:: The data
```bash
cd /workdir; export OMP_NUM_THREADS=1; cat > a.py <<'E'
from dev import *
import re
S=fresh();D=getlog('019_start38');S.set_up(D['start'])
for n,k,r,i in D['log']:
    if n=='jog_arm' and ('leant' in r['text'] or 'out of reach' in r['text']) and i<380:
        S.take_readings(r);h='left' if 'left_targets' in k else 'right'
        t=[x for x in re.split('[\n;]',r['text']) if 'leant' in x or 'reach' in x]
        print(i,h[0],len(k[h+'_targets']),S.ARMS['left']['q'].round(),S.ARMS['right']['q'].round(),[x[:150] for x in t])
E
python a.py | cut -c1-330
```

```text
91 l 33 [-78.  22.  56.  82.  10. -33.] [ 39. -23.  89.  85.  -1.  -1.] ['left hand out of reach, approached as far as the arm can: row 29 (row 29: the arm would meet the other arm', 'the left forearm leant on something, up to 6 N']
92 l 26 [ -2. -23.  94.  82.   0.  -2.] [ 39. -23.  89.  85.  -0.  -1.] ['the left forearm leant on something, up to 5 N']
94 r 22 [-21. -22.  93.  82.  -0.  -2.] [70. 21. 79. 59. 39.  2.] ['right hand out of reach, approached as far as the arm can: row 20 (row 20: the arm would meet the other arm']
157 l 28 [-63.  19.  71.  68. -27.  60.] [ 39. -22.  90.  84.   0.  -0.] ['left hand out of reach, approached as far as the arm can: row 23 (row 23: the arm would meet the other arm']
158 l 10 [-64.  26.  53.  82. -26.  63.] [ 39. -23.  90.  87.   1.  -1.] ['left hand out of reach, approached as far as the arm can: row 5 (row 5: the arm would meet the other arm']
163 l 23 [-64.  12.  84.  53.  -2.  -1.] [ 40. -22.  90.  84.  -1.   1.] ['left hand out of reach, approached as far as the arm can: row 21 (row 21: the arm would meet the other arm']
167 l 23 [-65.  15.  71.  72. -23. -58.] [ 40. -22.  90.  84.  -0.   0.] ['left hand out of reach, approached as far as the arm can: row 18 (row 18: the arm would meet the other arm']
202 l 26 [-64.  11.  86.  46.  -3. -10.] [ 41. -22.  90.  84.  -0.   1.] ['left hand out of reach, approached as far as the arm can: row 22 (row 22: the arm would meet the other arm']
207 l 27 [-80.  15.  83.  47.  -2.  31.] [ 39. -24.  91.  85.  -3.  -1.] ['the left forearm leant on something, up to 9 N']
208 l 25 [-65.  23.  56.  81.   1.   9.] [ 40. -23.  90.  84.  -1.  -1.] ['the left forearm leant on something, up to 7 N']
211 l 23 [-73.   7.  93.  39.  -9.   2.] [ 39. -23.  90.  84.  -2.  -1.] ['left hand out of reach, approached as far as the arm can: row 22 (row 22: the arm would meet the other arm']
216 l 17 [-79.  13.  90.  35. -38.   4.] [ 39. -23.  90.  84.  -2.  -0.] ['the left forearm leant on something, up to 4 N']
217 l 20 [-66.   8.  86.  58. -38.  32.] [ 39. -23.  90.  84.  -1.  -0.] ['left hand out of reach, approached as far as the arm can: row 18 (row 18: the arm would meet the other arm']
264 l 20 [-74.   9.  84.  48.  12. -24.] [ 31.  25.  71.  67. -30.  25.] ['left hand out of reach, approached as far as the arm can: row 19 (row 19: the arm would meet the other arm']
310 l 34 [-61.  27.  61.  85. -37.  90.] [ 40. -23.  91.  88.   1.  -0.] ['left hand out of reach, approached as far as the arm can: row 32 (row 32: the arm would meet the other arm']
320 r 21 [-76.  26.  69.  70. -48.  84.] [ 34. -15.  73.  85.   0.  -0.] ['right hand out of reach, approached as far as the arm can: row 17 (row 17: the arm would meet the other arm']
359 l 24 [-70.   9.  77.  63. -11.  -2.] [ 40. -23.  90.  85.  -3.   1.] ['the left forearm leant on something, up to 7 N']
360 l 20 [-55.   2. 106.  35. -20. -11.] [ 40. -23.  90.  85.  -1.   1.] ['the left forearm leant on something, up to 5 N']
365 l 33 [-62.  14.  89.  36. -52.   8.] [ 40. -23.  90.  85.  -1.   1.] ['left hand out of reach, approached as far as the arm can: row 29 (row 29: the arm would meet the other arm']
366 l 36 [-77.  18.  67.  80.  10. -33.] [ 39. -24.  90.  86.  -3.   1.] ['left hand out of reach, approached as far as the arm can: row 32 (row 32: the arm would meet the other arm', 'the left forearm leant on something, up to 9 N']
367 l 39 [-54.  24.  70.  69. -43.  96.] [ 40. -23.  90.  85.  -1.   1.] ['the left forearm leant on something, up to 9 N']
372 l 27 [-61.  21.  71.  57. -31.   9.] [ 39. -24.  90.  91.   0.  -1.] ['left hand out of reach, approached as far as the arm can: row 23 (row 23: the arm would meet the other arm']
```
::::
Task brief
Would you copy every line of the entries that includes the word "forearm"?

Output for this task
91 l 33 [-78.  22.  56.  82.  10. -33.] [ 39. -23.  89.  85.  -1.  -1.] ['left hand out of reach, approached as far as the arm can: row 29 (row 29: the arm would meet the other arm', 'the left forearm leant on something, up to 6 N']
92 l 26 [ -2. -23.  94.  82.   0.  -2.] [ 39. -23.  89.  85.  -0.  -1.] ['the left forearm leant on something, up to 5 N']
207 l 27 [-80.  15.  83.  47.  -2.  31.] [ 39. -24.  91.  85.  -3.  -1.] ['the left forearm leant on something, up to 9 N']
208 l 25 [-65.  23.  56.  81.   1.   9.] [ 40. -23.  90.  84.  -1.  -1.] ['the left forearm leant on something, up to 7 N']
216 l 17 [-79.  13.  90.  35. -38.   4.] [ 39. -23.  90.  84.  -2.  -0.] ['the left forearm leant on something, up to 4 N']
359 l 24 [-70.   9.  77.  63. -11.  -2.] [ 40. -23.  90.  85.  -3.   1.] ['the left forearm leant on something, up to 7 N']
360 l 20 [-55.   2. 106.  35. -20. -11.] [ 40. -23.  90.  85.  -1.   1.] ['the left forearm leant on something, up to 5 N']
366 l 36 [-77.  18.  67.  80.  10. -33.] [ 39. -24.  90.  86.  -3.   1.] ['left hand out of reach, approached as far as the arm can: row 32 (row 32: the arm would meet the other arm', 'the left forearm leant on something, up to 9 N']
367 l 39 [-54.  24.  70.  69. -43.  96.] [ 40. -23.  90.  85.  -1.   1.] ['the left forearm leant on something, up to 9 N']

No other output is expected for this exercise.